Australia has returned to the attacking philosophy, that has underpinned all successful Australian teams since its inception, by the legendary 1927 Waratahs. That team was made up of players from six Sydney schools, yet they were the national team. After the first World War, rugby collapsed in most parts of Australia. The Waratahs toured Europe in attempt to kick start interest in rugby back home in Australia.
It was the great minds in this team, such as Johnny Wallace, who won a Grand Slam with Scotland in 1924, and Cyril Towers, who invented “the gain line theory” on that tour. The concept is counterintuitive. In attack you accept the ball flat and at high pace. The ball carrier running closer to the defender putting more pressure on both the defensive system and the tackler.
It is a testament to their genius that 89 years later, it is not only relevant, it is the core idea that underpins the Australian attacking system.
“Gain line philosophy” was part of Michael Cheika’s’ rugby education at the famous Randwick club in Sydney. In coaching this typically Australian way of playing, he has won back the respect and support of legions of rugby supporters in Australia, who once again are rightly proud of the Wallaby style of play.
Even more importantly, this group of Wallabies are conducting themselves with dignity and manners off the field. Regrettably, that has not always been the case in recent past. Some individual let their team-mates and Australian rugby down with some “rock star” attitudes and behaviours.
Hard workers. Good honest men and fierce competitors.
I hope they have a chance to sit down and have a pint together after the game. There is a touch of the “rugby doppelganger” between these two excellent men. Combined, there is not much hair between them. Both have Irish parents and will have played hooker one hundred or more times for their countries. There are two crooked noses, four cauliflower ears and two of the finest male characters you will ever meet.
The Australians are also defending with passion. Defensive coach Nathan Grey has increased the Wallaby line speed and effectiveness at the tackle by a considerable margin. I had the privilege of coaching Nathan at the Waratahs.
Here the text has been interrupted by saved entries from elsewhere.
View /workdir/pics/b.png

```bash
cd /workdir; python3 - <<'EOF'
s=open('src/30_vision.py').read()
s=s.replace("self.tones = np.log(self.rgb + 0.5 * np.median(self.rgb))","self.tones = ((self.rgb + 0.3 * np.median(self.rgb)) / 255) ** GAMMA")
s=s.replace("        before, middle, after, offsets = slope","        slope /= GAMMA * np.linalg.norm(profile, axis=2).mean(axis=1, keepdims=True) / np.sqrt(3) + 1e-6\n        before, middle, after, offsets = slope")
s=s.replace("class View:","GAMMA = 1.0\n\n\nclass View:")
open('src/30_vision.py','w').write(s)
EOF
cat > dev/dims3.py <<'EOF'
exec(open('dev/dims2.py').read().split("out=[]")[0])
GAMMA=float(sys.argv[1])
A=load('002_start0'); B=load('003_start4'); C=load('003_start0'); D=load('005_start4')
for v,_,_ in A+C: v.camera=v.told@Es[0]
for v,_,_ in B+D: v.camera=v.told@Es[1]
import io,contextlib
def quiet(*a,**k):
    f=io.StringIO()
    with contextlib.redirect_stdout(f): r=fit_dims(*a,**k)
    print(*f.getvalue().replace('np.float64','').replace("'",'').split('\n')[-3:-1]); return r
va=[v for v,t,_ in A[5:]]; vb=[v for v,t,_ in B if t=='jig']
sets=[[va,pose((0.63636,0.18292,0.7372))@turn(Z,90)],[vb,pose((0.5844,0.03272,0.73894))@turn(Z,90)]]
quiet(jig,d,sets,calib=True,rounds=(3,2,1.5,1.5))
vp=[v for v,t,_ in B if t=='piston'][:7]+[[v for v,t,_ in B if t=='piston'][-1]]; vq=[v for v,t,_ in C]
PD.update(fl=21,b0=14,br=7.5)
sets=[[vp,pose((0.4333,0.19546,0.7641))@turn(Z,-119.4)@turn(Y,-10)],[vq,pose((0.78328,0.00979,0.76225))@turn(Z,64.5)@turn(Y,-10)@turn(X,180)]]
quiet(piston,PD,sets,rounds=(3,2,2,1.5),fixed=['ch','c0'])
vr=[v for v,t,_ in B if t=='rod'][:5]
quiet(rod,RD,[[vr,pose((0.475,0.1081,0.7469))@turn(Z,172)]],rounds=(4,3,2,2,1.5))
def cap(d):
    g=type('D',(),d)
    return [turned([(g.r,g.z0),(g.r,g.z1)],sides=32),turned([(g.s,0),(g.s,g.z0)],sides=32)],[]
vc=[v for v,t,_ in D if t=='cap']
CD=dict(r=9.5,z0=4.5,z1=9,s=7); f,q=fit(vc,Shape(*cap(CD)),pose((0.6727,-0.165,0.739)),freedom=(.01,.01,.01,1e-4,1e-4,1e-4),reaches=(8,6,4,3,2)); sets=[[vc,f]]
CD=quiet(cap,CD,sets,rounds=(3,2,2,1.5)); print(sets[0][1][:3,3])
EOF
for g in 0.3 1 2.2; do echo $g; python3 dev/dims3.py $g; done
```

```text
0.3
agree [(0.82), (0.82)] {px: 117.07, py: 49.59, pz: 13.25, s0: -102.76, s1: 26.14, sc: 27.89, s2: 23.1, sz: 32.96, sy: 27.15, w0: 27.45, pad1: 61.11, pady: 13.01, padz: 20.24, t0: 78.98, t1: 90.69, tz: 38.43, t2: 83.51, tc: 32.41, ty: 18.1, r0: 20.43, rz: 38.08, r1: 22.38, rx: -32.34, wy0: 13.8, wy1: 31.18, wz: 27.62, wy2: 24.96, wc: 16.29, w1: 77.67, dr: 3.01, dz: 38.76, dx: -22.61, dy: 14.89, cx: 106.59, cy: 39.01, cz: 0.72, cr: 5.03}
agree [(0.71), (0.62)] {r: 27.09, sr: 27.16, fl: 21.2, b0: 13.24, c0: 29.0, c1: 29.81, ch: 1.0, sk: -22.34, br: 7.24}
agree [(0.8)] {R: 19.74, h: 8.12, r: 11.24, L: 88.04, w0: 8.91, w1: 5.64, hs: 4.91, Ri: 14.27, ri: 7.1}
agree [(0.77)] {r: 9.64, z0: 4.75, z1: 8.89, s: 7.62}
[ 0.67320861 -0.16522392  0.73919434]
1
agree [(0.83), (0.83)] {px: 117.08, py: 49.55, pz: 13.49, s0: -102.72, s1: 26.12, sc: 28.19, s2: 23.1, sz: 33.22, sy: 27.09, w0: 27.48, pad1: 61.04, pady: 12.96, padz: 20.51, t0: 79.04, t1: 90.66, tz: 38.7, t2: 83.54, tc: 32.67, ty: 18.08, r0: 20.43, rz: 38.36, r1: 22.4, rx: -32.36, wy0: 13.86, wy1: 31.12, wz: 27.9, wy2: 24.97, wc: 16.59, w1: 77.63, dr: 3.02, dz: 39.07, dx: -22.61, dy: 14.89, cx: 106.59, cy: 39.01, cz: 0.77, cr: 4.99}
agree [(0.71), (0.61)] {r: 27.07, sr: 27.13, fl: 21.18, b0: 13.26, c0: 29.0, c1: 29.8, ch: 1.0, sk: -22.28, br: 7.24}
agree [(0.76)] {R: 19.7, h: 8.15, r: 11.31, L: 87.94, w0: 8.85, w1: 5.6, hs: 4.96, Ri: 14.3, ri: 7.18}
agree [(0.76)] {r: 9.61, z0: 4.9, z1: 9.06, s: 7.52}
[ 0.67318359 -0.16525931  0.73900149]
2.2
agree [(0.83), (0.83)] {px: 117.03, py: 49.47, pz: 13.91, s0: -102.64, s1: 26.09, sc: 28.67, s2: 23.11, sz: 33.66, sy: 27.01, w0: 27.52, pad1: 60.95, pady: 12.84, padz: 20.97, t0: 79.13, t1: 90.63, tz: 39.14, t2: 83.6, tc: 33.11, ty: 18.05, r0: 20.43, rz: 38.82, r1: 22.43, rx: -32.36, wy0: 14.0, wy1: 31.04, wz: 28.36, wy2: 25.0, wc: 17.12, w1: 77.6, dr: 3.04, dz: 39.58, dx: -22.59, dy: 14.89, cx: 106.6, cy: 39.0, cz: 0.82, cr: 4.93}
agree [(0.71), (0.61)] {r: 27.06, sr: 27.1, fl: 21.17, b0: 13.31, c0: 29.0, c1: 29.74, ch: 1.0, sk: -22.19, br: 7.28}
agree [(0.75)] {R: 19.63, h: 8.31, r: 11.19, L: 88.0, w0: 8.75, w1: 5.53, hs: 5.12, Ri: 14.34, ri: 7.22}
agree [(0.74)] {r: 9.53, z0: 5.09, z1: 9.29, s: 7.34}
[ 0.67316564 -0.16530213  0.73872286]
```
I can see much of his character traits in the tough and relentless drive in the Australian defence.
Yet, with only one-point victories over Scotland and France, Australia are more than vulnerable. It was against Scotland that the Australians weaknesses were most evident. While playing some exciting rugby, several last passes did not go to hand. The men in gold were inaccurate and escaped defeat . . . just.
The running game is all about “risk and reward”. There is an element of risk, but the rewards are very high.
No Australian team, not even the “immortals” of the 1927 Waratahs, could win all five matches against the traditional national team giants of the north. The 1984 Grand Slam winning Wallabies did not play France, so they could only claim the four “home” nations scalps.
With victories in Cardiff, Edinburgh and Paris packed away, only Ireland and England stand between this teams and a place in the Australian rugby pantheon. The men in gold have momentum.
Incredibly, three weeks after defeating the world champions, this injury-hit Irish team are “under dogs” but we all know that is when Ireland are at their most dangerous.